Could it be the same one that had cut me?

Had he held onto it like a souvenir?

How was he going to use it on me this time?

Surely, he wasn’t just going to quickly slit my wrist again. He wouldn’t have bothered to drug and bind me if that was the case.

Did that speak to his sanity slipping?

Was that better or worse for me when it came to stalling for time?

“I…I… is he okay?”

“Why wouldn’t he be?” Ritchie asked, shrugging it off.

I wasn’t really conscious of thinking the thoughts before they were spilling out of my lips.

“Because he was the one to tell me to fire you.”

There was no taking it back once it was out.

The best I could do was try to use it to my advantage.

Maybe it would confuse him, split his rage.

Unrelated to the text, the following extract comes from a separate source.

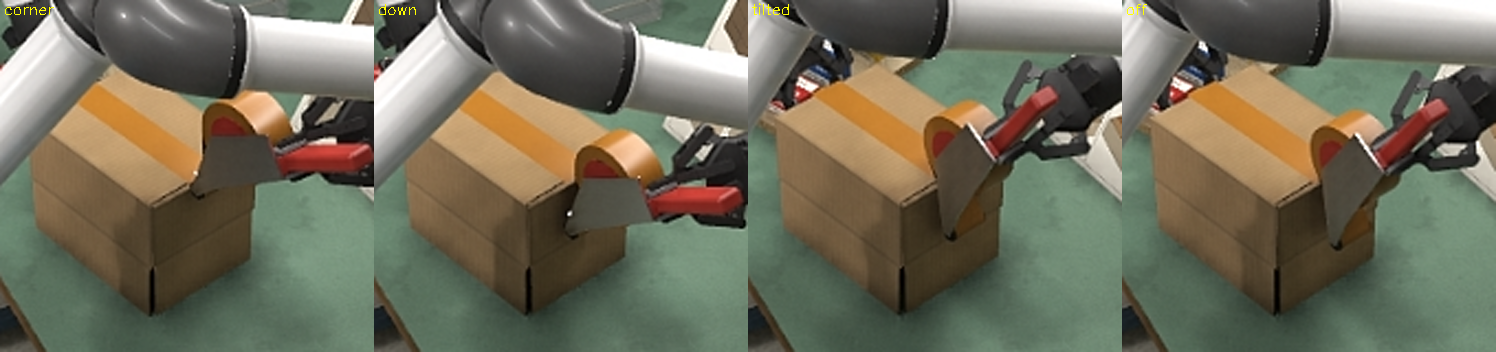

It was possible I just put Cam in danger too. But if Ritchie left to try to get Cam and bring him back as well, it gave me a chance to get up and get away, get help for myself and for Cam.

“Liar,” he hissed, his eyes igniting.

“I wasn’t happy with the ad,” I admitted. “But I was going to use it. Cam told me that we couldn’t run it. He said it would hurt the brand,” I told him. There was no false note in my voice because I was telling the truth.

Ritchie glared at me for a long moment.

“No. He would never.”

“He did. Why do you think he was there when I fired you? I don’t usually even do the firing at the company.”

“No… he wouldn’t do that to me,” he said, shaking his head.

It felt wrong to do this, to poke at someone’s clear mental health issues. But this was life and death for me.

“How soon after getting fired did you get this fancy studio?” I asked, looking around. “Looks like a guilt present to me.”

Ritchie’s own gaze moved around, and I could see the truth in his gaze, could see the timeline lining up.

“He said he believed in my art,” Ritchie said, and I had to fight against feeling bad for the sadness in his voice.

I couldn’t empathize with him.

That would make it harder to do whatever I needed to do to get out of this situation.

“Does he have any of it in your apartment?” I asked, knowing that he didn’t. Because abstract wasn’t Cam’s style. I’d been to many an art opening with Cam as my date. I knew what he liked. This was not it. He would do everything he could not to have it hanging in the apartment.

“Yes,” Ritchie said, chin jerking up.

“Really? Where?” I asked, having been to their apartment many times. “In the master bathroom? Where no one else would have to see it?” I added, really driving the knife in.

For a second, devastation crossed Ritchie’s eyes as he realized that Cam had been lying to make him feel better. Instead of actually loving his art.

To me, it was actually kind of sweet of Cam. To try to show support as best he could even though it wasn’t his cup of tea.

To Ritchie, though, it seemed like the ultimate betrayal.

The devastation was quickly replaced with anger, and I braced myself for the brunt of it.